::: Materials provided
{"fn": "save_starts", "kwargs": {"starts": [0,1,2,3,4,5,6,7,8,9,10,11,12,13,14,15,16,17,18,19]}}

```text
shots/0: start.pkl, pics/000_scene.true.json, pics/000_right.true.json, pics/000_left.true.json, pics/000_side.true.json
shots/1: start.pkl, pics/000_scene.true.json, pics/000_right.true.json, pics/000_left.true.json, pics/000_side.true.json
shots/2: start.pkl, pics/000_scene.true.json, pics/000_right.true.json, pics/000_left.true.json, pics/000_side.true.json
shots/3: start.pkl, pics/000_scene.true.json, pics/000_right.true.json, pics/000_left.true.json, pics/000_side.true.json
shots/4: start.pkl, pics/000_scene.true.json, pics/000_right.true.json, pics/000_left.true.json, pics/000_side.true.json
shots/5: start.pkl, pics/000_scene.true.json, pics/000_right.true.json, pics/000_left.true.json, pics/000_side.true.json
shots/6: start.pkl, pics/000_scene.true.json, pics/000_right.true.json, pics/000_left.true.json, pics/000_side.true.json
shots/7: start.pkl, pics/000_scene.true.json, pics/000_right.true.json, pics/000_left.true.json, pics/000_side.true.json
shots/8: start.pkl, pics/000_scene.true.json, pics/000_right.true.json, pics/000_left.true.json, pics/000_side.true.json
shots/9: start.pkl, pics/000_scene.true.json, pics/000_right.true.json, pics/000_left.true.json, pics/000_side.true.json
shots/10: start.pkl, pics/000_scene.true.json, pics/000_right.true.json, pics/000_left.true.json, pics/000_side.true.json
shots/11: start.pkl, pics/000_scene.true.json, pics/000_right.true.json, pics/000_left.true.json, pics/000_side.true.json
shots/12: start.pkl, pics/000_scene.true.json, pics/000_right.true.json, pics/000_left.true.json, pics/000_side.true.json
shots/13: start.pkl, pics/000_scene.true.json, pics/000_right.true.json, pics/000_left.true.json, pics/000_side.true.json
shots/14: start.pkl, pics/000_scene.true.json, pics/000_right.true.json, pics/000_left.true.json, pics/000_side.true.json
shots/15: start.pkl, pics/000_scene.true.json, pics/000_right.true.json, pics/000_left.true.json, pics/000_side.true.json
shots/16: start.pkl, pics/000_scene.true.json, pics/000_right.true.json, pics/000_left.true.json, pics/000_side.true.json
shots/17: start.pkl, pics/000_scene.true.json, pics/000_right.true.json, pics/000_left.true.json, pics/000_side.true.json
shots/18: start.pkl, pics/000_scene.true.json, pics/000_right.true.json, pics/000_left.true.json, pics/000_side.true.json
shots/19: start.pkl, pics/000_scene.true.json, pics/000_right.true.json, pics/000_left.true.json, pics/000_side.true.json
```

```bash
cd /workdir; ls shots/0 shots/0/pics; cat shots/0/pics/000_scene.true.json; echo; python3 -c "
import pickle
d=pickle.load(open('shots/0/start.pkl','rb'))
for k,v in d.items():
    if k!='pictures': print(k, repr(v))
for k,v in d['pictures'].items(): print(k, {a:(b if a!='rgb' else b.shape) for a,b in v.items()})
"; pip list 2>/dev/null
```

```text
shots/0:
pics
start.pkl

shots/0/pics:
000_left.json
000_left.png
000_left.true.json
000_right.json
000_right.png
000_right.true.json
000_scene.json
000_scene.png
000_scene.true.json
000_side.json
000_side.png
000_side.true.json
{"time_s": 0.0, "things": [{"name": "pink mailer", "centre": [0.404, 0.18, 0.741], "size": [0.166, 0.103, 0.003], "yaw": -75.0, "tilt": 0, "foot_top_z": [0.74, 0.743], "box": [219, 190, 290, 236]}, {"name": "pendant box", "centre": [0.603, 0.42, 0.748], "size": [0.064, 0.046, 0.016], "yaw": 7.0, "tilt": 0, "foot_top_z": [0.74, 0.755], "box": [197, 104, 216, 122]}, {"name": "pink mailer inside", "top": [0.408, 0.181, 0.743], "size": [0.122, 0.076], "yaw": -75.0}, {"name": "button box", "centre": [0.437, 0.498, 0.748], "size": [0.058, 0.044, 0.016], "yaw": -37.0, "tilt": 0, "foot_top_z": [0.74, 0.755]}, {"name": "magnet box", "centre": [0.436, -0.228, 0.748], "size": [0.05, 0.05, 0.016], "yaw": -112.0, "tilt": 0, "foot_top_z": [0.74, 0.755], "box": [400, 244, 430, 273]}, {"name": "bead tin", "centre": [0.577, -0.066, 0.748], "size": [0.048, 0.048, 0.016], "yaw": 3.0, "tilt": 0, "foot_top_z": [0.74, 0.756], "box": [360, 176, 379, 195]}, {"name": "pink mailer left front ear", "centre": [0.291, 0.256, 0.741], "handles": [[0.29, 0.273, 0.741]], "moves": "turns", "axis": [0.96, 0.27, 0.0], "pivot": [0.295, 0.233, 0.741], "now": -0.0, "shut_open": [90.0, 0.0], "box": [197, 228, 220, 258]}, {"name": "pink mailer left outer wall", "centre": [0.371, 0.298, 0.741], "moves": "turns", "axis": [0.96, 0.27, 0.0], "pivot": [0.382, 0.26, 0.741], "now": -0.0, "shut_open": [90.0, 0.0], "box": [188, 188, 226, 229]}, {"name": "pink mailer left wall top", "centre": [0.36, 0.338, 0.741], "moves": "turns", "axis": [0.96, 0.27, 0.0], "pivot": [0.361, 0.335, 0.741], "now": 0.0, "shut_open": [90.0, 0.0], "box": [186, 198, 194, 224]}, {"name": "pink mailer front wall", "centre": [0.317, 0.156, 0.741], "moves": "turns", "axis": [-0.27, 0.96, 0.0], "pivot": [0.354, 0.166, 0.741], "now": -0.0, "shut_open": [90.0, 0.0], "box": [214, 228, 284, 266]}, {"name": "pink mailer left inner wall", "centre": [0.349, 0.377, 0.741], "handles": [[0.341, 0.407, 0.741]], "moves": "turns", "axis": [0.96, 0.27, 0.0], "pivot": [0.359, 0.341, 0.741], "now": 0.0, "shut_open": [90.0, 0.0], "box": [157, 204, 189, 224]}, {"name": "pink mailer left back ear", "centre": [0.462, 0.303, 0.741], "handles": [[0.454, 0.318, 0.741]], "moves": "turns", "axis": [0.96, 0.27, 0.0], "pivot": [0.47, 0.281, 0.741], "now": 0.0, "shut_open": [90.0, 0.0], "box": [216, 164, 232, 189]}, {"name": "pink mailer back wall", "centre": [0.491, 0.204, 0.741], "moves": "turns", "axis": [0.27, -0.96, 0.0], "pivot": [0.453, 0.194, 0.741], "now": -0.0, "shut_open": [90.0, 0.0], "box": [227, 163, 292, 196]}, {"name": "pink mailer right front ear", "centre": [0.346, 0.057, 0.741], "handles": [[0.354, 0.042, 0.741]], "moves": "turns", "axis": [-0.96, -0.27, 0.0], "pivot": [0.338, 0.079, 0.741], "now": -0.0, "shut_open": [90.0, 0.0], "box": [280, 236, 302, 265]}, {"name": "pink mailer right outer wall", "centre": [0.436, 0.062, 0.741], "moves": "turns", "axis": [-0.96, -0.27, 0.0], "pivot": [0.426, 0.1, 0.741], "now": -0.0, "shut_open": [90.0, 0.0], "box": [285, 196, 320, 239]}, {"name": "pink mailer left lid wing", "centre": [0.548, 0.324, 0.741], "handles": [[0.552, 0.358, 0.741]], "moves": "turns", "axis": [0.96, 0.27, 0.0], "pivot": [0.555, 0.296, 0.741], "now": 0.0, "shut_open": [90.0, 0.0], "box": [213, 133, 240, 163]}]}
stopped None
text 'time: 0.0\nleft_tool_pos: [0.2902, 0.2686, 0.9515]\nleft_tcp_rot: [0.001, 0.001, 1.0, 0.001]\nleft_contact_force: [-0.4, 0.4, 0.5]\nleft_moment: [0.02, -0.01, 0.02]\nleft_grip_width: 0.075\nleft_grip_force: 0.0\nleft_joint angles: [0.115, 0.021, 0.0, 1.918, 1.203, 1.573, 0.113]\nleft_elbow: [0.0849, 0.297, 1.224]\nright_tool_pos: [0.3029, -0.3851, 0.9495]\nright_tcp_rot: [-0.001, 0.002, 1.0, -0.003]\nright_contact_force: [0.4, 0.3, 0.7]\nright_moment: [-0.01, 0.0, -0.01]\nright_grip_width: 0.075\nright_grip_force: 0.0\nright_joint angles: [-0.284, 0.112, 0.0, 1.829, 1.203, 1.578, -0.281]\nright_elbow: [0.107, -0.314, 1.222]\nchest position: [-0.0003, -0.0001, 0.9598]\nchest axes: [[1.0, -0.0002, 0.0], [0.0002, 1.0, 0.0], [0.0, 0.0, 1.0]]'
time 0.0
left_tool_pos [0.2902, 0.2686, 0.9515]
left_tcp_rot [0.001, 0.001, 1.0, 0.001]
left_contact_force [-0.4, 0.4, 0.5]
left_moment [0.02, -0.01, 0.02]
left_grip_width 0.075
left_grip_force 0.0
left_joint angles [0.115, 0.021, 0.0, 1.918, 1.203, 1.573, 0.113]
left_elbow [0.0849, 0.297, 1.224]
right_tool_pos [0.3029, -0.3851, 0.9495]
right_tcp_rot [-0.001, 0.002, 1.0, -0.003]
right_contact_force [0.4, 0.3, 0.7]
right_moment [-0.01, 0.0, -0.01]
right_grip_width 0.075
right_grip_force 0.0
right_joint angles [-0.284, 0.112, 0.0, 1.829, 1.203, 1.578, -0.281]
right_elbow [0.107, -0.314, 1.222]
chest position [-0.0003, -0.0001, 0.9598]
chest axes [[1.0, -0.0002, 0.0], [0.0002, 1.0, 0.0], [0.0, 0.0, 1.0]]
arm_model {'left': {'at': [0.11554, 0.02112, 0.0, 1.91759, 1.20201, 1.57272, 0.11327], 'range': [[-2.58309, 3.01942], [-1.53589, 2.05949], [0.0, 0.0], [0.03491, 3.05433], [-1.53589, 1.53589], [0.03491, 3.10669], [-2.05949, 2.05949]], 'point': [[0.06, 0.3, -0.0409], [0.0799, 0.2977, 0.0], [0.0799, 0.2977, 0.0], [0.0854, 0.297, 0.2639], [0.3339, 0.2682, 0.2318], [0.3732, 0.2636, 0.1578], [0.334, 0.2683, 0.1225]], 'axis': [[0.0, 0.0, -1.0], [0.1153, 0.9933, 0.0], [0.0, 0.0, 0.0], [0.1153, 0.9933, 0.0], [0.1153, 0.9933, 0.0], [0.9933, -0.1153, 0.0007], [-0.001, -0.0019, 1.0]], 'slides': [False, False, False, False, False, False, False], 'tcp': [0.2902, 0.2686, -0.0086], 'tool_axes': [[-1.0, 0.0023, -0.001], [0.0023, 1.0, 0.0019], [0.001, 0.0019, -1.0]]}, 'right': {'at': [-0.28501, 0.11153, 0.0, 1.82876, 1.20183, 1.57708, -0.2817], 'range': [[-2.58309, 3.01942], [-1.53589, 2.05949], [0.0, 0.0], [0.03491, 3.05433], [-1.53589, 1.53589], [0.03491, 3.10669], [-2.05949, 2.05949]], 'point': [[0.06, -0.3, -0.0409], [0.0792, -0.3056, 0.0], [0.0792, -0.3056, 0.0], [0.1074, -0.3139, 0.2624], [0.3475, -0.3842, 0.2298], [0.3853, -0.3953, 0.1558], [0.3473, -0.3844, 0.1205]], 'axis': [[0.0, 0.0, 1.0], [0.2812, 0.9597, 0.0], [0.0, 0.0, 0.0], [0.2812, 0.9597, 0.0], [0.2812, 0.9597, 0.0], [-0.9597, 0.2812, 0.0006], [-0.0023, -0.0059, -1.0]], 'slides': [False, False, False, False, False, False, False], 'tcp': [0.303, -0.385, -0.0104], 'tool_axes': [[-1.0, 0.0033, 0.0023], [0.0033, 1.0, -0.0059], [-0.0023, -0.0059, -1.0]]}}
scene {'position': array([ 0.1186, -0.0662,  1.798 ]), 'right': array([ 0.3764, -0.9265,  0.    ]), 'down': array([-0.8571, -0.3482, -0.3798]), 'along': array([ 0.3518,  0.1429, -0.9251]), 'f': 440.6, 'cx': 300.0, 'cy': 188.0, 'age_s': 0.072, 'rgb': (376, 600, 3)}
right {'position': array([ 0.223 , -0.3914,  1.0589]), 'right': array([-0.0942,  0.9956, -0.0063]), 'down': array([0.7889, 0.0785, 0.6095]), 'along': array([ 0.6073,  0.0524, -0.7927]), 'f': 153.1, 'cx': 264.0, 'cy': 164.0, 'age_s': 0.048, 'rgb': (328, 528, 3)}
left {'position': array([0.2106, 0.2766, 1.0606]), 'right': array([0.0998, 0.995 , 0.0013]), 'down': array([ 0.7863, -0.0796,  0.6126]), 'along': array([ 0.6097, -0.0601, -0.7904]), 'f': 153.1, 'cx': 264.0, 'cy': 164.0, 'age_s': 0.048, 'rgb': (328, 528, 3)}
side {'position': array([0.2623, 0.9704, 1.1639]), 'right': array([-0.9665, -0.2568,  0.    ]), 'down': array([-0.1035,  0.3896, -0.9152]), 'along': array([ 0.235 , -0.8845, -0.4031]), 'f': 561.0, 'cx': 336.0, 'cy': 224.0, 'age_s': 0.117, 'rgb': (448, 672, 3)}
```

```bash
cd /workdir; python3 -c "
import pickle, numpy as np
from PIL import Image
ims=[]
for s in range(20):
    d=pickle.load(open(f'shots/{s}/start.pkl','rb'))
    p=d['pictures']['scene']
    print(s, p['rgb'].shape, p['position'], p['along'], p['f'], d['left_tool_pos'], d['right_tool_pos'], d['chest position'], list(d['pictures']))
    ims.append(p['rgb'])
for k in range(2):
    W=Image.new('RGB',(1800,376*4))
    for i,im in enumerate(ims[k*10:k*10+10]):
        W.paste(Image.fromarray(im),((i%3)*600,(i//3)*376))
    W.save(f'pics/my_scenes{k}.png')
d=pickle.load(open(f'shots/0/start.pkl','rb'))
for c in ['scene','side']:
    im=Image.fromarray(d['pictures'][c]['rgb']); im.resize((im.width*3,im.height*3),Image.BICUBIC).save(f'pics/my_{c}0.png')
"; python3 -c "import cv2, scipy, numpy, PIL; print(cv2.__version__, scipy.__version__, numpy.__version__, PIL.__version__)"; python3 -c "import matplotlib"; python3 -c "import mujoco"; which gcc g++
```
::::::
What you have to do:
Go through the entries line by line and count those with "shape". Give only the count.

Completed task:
2